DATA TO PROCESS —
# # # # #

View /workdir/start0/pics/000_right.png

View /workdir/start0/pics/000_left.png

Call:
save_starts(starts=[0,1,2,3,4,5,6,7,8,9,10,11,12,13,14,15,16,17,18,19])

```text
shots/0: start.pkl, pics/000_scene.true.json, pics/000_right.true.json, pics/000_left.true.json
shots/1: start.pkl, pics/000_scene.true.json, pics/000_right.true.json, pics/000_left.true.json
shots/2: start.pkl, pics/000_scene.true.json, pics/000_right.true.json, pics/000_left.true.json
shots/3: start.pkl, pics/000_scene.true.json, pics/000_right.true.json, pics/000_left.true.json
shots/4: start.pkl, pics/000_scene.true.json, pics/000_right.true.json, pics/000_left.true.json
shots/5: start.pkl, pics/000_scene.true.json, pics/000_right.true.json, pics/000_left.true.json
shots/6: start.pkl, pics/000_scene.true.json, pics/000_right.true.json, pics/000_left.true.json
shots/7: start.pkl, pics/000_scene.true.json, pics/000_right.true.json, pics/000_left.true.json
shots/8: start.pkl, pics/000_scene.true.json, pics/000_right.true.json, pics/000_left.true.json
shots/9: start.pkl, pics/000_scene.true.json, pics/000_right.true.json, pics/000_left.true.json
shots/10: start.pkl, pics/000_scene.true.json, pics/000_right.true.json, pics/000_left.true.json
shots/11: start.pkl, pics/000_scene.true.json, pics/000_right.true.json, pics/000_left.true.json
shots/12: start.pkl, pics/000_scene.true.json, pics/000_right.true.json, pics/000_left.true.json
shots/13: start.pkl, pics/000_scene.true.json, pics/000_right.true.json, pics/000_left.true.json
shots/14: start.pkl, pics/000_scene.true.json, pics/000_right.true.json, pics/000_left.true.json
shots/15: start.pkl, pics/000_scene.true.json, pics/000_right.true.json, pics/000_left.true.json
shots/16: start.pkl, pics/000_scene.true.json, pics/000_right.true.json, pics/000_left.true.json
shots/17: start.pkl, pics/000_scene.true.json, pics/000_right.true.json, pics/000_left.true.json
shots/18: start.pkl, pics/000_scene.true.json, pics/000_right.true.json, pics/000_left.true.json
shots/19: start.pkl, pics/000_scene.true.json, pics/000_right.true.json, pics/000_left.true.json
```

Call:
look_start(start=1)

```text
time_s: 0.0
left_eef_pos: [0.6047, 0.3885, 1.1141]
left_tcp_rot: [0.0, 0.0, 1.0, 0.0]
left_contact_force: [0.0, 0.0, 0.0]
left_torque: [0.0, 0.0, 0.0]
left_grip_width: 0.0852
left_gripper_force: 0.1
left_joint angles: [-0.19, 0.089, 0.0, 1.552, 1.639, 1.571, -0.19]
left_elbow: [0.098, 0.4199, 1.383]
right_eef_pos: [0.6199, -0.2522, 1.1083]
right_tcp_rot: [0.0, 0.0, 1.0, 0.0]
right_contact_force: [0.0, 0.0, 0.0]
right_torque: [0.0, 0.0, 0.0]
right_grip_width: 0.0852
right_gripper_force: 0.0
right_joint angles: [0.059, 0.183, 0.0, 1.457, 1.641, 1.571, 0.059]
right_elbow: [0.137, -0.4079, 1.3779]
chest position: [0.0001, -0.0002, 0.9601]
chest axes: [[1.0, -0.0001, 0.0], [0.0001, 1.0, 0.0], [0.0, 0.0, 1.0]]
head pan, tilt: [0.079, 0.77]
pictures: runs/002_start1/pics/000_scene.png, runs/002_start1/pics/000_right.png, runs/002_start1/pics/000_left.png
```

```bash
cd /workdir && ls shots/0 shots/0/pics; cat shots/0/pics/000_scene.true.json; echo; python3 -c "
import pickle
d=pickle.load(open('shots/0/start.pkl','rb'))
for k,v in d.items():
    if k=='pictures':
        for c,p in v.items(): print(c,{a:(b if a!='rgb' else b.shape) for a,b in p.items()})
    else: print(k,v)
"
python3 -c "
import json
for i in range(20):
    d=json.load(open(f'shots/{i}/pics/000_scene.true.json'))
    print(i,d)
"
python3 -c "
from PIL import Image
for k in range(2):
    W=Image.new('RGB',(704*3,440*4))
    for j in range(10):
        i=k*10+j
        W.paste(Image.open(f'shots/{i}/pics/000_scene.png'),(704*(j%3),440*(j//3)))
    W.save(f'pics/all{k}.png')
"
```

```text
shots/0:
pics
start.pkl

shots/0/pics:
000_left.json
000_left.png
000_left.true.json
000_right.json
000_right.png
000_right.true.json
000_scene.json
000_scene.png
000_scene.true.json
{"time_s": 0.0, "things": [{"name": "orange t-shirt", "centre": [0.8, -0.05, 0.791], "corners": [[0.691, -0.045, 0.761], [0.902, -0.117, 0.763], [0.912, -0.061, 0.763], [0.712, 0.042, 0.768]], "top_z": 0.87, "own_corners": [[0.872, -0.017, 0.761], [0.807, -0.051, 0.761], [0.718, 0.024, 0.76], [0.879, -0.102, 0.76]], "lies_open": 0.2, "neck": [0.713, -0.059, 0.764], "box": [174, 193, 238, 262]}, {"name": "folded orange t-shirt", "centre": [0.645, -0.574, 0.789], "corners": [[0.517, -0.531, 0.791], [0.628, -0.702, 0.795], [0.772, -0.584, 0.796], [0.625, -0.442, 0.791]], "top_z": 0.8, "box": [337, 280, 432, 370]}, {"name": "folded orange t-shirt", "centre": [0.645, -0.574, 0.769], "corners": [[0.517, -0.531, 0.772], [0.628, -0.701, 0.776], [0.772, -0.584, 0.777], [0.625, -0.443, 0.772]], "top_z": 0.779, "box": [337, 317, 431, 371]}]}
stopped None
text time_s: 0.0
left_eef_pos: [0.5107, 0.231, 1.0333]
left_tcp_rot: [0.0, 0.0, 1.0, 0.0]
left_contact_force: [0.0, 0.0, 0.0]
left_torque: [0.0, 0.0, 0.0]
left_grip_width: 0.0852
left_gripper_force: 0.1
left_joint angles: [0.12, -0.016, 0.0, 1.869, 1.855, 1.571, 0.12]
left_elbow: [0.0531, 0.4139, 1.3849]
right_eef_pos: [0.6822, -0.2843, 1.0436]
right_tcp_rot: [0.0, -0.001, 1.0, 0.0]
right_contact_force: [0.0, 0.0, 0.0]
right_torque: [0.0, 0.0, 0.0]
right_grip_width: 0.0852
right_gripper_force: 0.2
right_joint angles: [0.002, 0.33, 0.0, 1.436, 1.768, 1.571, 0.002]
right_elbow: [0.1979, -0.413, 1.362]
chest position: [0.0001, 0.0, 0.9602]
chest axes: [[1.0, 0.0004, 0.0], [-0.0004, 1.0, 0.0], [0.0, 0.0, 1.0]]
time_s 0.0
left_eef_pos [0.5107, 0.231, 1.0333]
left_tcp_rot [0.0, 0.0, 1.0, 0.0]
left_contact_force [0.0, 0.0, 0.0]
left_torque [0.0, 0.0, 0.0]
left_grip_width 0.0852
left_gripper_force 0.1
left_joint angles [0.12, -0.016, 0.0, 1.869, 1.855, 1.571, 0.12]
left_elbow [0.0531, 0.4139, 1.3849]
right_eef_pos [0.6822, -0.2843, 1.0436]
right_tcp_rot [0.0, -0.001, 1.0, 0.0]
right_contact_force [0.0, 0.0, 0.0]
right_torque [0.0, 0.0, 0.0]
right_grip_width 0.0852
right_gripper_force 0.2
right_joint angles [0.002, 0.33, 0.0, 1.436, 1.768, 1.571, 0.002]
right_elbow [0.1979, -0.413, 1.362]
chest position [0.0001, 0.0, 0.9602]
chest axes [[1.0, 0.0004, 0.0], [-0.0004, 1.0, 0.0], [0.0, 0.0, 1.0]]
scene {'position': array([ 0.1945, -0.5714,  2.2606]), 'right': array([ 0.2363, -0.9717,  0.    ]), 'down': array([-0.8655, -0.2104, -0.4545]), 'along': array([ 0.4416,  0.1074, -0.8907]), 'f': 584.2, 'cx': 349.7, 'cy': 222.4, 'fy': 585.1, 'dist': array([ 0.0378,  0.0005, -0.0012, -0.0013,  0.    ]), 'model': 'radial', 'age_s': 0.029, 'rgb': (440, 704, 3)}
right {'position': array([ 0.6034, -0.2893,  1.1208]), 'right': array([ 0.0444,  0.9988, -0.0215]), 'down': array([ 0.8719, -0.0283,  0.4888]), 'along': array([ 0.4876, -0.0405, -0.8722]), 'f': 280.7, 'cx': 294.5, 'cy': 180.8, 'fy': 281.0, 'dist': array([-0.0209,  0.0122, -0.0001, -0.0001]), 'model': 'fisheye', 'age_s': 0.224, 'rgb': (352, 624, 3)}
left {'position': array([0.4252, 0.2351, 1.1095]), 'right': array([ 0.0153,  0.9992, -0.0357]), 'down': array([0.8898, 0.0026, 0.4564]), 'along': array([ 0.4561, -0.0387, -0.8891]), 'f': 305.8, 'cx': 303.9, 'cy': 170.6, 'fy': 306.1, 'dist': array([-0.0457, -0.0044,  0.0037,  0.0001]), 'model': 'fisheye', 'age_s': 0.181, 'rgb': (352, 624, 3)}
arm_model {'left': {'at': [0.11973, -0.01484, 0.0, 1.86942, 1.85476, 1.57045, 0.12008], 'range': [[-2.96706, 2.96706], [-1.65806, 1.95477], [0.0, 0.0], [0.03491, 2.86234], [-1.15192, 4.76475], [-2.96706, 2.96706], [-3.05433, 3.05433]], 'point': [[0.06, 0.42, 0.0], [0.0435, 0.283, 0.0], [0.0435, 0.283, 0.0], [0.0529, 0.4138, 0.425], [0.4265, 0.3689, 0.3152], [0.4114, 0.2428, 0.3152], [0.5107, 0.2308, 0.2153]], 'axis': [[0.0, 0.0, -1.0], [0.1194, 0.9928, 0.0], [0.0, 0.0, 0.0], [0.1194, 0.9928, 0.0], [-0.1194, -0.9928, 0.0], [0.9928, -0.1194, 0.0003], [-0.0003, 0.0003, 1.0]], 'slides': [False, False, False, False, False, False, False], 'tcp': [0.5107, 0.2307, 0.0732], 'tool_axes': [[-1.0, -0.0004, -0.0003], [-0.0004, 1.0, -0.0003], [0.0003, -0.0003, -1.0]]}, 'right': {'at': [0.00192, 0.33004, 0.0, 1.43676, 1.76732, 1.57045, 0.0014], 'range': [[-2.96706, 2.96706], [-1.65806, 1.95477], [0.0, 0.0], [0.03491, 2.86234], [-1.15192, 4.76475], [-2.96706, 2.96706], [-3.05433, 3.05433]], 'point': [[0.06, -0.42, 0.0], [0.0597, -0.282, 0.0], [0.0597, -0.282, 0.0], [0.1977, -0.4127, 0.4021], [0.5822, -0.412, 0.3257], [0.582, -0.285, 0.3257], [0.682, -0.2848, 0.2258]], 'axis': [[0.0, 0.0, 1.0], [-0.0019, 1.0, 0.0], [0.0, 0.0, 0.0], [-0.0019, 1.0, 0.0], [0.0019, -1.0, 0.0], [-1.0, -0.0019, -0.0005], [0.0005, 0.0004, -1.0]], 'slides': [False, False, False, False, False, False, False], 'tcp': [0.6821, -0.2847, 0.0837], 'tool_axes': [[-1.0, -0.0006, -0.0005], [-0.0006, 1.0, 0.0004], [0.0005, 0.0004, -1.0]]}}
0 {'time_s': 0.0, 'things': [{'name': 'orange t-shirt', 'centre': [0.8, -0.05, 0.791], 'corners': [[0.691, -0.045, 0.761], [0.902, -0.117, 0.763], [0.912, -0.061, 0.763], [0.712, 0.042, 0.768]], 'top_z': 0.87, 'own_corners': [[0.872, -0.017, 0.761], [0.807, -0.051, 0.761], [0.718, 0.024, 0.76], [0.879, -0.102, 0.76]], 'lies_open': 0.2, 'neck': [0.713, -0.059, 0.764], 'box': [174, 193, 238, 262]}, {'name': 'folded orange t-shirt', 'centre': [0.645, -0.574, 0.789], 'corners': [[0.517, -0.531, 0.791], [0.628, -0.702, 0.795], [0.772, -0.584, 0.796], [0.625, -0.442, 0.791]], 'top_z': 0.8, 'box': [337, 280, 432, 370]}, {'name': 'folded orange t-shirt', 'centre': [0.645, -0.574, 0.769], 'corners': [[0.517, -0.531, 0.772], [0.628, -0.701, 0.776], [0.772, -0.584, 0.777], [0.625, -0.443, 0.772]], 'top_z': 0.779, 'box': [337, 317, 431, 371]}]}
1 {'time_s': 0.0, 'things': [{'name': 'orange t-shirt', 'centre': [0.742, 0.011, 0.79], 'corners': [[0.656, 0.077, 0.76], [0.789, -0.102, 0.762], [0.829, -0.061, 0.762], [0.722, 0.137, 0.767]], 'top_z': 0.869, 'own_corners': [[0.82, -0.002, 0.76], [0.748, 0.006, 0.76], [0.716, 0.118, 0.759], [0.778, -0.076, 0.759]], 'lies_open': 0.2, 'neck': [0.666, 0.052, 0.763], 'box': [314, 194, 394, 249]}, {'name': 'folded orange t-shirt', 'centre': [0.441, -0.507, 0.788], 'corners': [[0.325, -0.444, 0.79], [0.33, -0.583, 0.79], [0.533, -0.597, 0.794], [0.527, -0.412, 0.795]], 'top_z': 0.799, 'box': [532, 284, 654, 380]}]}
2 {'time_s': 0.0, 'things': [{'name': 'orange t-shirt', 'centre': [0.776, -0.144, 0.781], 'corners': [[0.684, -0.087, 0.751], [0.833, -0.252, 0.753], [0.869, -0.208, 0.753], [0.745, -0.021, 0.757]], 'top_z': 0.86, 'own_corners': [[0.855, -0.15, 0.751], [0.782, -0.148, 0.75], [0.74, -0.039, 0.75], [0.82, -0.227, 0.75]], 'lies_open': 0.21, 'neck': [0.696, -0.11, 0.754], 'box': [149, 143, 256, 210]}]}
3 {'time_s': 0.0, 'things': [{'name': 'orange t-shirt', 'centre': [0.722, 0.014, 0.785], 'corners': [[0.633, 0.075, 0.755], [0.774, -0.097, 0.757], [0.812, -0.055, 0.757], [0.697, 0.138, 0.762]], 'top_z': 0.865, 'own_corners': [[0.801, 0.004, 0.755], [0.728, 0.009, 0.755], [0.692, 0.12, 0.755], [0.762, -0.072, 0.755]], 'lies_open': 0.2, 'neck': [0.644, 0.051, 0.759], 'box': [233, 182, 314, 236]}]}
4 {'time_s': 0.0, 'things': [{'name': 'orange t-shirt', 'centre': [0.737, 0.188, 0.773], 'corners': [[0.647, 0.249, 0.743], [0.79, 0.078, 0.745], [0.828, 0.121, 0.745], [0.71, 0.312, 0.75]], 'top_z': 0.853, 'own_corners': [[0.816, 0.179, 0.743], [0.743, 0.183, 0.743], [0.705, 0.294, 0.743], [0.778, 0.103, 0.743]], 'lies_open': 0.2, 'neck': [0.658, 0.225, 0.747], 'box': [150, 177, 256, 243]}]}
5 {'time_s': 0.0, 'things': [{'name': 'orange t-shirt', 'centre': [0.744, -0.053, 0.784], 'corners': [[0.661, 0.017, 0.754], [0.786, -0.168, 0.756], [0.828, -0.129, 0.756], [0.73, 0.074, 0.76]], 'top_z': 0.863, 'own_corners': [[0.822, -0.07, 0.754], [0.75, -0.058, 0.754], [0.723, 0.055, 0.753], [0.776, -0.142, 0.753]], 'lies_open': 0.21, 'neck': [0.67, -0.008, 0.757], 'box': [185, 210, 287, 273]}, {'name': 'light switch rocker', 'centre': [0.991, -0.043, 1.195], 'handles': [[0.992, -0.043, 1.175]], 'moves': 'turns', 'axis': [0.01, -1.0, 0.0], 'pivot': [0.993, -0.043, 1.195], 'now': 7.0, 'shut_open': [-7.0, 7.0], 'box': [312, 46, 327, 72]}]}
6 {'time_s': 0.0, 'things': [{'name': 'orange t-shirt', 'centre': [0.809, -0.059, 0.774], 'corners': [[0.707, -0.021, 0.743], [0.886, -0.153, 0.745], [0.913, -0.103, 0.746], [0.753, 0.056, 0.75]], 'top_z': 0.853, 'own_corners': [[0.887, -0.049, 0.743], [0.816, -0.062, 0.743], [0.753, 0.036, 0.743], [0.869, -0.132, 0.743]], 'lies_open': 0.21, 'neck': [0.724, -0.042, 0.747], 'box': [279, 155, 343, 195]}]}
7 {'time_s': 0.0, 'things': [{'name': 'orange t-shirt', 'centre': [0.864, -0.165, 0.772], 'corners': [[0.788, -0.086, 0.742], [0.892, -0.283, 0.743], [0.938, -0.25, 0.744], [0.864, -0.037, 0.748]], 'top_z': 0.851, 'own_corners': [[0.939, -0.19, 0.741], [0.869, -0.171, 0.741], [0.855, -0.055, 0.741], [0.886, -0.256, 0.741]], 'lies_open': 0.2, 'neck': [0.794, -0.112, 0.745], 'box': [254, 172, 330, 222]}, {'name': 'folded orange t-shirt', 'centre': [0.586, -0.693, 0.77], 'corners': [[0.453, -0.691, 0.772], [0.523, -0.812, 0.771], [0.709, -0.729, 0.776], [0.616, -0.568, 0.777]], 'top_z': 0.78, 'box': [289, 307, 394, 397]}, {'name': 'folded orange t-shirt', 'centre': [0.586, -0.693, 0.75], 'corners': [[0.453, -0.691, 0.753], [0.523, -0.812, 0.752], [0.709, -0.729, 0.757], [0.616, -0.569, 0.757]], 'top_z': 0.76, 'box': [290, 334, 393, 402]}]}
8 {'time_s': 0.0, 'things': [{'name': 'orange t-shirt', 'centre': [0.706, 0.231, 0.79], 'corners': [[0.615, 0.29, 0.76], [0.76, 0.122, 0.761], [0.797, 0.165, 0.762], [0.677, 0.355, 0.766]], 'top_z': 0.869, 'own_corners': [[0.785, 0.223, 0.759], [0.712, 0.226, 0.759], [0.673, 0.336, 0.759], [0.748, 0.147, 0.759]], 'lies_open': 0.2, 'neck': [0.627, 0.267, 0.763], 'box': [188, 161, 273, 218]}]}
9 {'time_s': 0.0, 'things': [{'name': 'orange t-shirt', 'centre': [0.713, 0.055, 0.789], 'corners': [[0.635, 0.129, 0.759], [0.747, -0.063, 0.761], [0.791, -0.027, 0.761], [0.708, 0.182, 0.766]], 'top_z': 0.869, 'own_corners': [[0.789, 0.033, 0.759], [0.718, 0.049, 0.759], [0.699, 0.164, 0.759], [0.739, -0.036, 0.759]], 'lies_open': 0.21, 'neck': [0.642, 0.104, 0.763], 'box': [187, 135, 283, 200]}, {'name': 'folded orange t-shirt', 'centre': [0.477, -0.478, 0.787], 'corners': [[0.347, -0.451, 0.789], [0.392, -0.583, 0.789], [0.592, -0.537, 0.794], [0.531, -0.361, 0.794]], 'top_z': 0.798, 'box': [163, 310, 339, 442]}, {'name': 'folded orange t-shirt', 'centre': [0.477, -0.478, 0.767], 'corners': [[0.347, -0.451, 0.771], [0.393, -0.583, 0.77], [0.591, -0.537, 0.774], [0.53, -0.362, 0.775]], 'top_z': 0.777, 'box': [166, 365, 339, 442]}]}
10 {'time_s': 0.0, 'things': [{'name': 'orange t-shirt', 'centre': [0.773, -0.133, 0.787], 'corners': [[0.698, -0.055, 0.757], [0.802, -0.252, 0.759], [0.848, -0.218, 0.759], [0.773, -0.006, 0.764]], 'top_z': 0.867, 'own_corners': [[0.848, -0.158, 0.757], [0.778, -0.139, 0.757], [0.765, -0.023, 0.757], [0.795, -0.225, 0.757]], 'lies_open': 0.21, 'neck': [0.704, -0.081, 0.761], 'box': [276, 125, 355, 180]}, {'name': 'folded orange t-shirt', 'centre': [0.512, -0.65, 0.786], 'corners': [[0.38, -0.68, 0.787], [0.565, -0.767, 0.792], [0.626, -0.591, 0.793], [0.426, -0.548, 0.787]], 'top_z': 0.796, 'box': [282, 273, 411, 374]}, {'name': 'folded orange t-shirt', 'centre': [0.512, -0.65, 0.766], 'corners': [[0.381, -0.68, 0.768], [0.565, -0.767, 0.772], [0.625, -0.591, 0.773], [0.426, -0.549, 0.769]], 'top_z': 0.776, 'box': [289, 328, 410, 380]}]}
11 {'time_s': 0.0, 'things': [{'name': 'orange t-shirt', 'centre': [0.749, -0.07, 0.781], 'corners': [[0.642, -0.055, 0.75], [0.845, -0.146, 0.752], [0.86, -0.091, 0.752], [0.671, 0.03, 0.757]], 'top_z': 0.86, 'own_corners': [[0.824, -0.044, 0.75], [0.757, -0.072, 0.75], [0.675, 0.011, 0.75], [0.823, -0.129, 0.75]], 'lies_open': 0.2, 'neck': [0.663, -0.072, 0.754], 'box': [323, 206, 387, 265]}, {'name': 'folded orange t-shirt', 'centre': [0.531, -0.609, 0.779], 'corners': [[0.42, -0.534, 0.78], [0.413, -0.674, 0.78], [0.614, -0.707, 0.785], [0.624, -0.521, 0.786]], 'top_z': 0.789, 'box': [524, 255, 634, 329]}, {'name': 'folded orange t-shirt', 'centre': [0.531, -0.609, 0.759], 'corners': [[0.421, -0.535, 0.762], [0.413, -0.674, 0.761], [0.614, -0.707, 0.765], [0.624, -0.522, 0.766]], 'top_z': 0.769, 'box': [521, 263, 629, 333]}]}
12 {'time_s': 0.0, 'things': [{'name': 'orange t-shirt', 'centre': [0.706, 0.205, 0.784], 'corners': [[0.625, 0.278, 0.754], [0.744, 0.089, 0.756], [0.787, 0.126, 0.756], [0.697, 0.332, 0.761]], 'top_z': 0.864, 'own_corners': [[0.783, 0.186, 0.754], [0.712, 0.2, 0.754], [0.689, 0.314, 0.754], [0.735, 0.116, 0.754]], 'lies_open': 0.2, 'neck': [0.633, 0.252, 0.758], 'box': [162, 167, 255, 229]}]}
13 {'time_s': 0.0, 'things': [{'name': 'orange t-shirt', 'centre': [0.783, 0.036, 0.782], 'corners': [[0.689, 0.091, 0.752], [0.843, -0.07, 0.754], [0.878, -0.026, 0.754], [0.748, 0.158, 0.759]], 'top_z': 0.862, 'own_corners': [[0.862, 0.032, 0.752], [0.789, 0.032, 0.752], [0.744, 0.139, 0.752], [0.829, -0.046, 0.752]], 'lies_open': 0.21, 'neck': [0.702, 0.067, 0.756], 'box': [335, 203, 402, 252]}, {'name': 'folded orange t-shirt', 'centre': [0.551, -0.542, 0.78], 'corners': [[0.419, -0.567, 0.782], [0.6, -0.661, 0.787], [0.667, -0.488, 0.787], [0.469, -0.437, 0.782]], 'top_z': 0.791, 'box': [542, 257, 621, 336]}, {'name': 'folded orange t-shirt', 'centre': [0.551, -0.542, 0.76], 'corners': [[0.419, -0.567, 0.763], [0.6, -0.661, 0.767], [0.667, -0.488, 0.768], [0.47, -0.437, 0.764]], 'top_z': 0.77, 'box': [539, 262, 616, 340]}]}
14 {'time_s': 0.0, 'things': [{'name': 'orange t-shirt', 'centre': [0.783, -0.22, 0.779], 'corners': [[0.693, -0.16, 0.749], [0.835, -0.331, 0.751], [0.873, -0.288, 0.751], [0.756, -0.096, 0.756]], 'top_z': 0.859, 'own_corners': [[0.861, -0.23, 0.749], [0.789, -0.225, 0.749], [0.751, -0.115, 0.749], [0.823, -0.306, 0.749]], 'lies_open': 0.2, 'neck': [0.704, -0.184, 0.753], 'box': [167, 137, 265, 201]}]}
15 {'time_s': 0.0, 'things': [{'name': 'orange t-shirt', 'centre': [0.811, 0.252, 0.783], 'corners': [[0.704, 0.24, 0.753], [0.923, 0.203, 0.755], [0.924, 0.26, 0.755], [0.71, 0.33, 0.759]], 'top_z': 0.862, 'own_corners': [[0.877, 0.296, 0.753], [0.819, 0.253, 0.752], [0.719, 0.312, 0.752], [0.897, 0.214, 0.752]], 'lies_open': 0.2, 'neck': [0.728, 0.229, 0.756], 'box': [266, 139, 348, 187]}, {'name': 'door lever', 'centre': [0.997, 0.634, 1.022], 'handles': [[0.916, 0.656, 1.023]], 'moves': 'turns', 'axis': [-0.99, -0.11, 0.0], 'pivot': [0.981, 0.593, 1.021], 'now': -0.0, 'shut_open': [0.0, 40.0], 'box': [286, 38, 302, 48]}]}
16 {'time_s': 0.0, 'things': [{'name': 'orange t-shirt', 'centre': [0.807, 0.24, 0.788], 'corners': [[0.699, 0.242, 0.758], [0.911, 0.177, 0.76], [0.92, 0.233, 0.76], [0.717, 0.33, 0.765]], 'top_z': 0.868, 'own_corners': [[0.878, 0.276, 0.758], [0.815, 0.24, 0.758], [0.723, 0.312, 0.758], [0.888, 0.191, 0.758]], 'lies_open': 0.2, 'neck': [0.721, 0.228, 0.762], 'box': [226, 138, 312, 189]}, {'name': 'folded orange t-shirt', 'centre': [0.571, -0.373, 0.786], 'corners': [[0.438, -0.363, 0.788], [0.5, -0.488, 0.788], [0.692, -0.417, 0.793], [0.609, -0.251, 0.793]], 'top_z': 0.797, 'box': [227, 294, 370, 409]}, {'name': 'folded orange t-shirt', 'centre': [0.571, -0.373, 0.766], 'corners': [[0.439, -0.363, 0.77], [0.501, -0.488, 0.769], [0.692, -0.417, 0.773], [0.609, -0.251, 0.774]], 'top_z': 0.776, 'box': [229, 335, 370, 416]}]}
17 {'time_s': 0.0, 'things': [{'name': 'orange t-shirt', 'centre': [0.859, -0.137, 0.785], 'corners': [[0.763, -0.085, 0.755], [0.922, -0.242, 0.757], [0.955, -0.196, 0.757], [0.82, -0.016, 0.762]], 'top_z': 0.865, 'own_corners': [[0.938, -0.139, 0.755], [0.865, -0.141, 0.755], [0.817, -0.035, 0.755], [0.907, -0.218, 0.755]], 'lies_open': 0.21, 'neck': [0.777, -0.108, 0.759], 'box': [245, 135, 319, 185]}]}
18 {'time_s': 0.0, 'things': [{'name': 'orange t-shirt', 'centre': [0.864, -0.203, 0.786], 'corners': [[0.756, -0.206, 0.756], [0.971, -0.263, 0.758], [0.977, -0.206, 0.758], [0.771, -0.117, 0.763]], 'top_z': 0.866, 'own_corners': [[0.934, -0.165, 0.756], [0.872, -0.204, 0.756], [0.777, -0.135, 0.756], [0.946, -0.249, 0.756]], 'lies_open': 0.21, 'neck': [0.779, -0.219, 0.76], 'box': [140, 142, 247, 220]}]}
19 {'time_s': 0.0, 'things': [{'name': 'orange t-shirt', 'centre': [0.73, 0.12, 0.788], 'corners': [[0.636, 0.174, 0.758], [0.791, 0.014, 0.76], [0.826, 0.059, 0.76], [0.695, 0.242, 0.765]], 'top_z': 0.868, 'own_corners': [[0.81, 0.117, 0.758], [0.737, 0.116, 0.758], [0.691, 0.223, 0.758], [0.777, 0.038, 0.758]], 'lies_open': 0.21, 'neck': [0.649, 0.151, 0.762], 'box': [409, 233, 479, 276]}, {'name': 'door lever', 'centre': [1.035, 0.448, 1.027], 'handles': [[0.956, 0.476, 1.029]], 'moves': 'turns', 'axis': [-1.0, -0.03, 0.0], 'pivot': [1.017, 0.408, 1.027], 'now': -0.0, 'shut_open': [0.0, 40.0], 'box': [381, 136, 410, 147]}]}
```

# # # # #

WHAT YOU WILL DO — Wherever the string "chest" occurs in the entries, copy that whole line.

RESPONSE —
chest position: [0.0001, -0.0002, 0.9601]
chest axes: [[1.0, -0.0001, 0.0], [0.0001, 1.0, 0.0], [0.0, 0.0, 1.0]]
chest position: [0.0001, 0.0, 0.9602]
chest axes: [[1.0, 0.0004, 0.0], [-0.0004, 1.0, 0.0], [0.0, 0.0, 1.0]]
chest position [0.0001, 0.0, 0.9602]
chest axes [[1.0, 0.0004, 0.0], [-0.0004, 1.0, 0.0], [0.0, 0.0, 1.0]]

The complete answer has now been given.